Бывший баварский министр юстиции Кленк, прислонившись к буфету, глядел на оживленную толпу собравшихся на "вечер за кружкой пива", устроенный председателем рейхстага. С тех пор как он оставил свой пост, события и люди, город Берлин и город Мюнхен, - все это стало как-то яснее и понятнее. Прежде, когда Берлин заявлял, что вся остальная Германия смотрит на Баварию как на тягостный груз, вредный как для развития государства в целом, так и для его международного престижа, он считал это дурацкой болтовней, рассчитанной на подрыв кредита южного конкурента. Сейчас он, потрясенный, ясно видел: для Берлина Бавария действительно была отсталым, упрямым ребенком, которого приходилось тащить за собой по трудному, полному опасностей пути.

Он стоял, прислонившись к буфету, машинально засовывая в рот один бутерброд за другим. Хорошо ли, что он сразу после ухода с министерского поста связался с "истинными германцами"? Всеобщее удивление вызывало то, что такой человек, как он, опустился до роли агента "патриотов". Какая "патриотам" цена - он, разумеется, знал не хуже этих надутых берлинцев. Вдохновенный Руперт Кутцнер был весьма мало похож на Орлеанскую деву. Он был талантливым организатором, великолепным барабанщиком, но отроду болваном из болванов. Второй столп "патриотов", генерал Феземан, после понесенного на войне поражения был не совсем в себе. Пока что "истинные германцы" в грандиозной трагедии, начавшейся восемь лет тому назад войной, играли роль комического персонажа. Это все было ему ясно, как шоколад.

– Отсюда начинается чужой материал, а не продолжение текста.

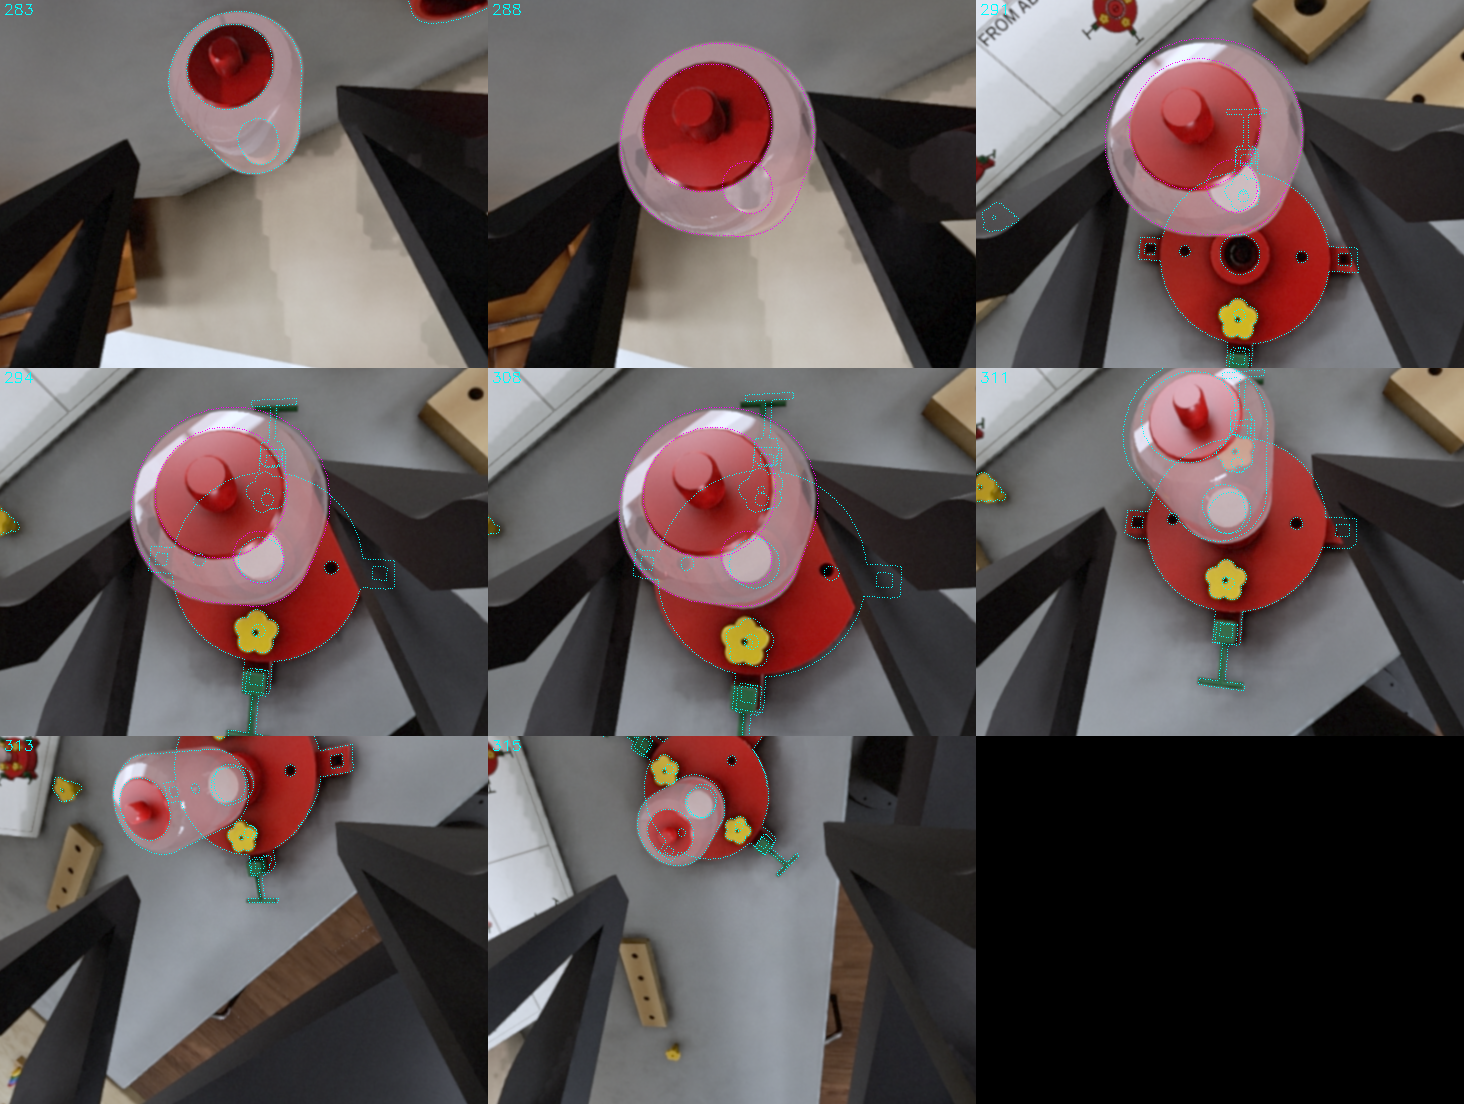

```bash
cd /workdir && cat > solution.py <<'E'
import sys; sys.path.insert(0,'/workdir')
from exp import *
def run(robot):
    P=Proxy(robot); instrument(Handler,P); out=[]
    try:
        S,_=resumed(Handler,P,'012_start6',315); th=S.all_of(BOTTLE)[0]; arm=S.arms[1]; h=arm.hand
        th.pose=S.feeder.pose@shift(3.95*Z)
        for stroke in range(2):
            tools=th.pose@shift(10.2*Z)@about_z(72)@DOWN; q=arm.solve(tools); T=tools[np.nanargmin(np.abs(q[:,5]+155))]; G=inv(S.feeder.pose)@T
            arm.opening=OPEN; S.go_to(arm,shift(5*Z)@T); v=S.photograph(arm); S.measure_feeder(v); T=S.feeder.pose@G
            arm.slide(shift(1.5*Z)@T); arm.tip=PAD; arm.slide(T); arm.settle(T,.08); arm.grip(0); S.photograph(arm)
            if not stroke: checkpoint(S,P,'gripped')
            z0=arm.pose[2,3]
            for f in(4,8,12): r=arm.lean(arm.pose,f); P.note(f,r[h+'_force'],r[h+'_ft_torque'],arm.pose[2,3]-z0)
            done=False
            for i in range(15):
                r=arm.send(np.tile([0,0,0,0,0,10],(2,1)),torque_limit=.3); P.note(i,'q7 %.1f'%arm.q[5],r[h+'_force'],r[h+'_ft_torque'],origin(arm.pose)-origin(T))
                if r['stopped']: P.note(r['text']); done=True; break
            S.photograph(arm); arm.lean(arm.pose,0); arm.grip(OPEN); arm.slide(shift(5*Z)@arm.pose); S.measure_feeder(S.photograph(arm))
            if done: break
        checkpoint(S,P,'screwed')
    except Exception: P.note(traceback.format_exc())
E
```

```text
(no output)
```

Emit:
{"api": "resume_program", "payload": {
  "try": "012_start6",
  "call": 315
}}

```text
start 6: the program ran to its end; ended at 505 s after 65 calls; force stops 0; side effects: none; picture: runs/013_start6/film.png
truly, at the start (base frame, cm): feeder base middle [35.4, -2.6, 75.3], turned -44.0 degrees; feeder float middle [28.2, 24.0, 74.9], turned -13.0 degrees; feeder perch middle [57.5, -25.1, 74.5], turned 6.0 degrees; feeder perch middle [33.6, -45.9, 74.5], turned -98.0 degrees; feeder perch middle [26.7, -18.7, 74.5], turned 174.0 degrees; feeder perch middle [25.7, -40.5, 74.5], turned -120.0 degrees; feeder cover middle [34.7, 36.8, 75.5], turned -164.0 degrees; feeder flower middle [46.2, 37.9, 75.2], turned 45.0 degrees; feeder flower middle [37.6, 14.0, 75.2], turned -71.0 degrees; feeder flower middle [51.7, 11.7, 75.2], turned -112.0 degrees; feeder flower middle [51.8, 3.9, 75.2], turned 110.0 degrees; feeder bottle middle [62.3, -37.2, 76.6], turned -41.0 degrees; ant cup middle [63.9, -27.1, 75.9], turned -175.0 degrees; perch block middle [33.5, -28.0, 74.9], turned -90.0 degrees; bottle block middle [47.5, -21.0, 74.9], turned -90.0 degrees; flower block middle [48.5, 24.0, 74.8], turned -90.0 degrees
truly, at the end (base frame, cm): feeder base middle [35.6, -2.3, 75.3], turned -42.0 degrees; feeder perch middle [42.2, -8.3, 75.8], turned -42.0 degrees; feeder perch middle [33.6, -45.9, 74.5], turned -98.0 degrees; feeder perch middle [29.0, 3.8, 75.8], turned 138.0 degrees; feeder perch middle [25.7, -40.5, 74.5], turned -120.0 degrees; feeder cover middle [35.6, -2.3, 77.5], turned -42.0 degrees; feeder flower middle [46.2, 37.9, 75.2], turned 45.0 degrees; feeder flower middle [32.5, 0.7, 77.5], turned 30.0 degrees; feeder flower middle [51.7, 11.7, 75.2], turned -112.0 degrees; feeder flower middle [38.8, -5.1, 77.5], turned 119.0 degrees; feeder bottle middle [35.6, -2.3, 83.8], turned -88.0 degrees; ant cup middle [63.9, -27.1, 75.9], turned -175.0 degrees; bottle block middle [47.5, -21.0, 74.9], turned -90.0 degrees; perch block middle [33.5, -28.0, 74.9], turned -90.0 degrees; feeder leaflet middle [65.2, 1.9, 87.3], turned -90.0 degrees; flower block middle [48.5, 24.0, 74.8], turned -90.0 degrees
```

Но движение "патриотов" даже в тот период, когда он боролся с ним, всегда имело для него нечто притягательное, а он уже не раз на опыте убеждался, что в политике дела идут лучше, когда следуешь инстинкту, а не разуму.

Во всяком случае, великолепно было не нести никакой ответственности. Таким абсолютным диктатором, как сейчас, он не был еще никогда. Кутцнер, когда имел возможность показаться рядом с ним, чувствовал себя польщенным. Генерал Феземан, при всем своем властолюбии, после чисто формальной, недолгой воркотни, соглашался с каждым его предложением. Отвратительный Тони Ридлер был прижат к стене, уничтожен, потерял значение. Это согревало сердце Кленка. Но слаще всего был звериный испуг бывших коллег, когда они неожиданно узрели его в рядах "патриотов". Сволочь гнусная, мерзавцы, вытолкнувшие его! "В землю их загнать!" - вспомнил он старинное проклятие своей страны. И где-то в глубине его сознания прозвучало несколько тактов из увертюры к знаменитой драме, много лет назад написанной знаменитым немецким композитором (*33), - странно волнующие тихие удары литавр, прерываемые паузами. Давно не слышал он этой музыки, не вспоминал о ней. Но в последние недели она часто звучала в его ушах. Роковые удары литавр, достойные английской драмы, вступлением к которой они служили, драмы, в которой изображался вождь древнего Рима, высокоодаренный, но надменный, свергнутый народом и в гневе удалившийся в изгнание, откуда он накликает невзгоды на родную страну.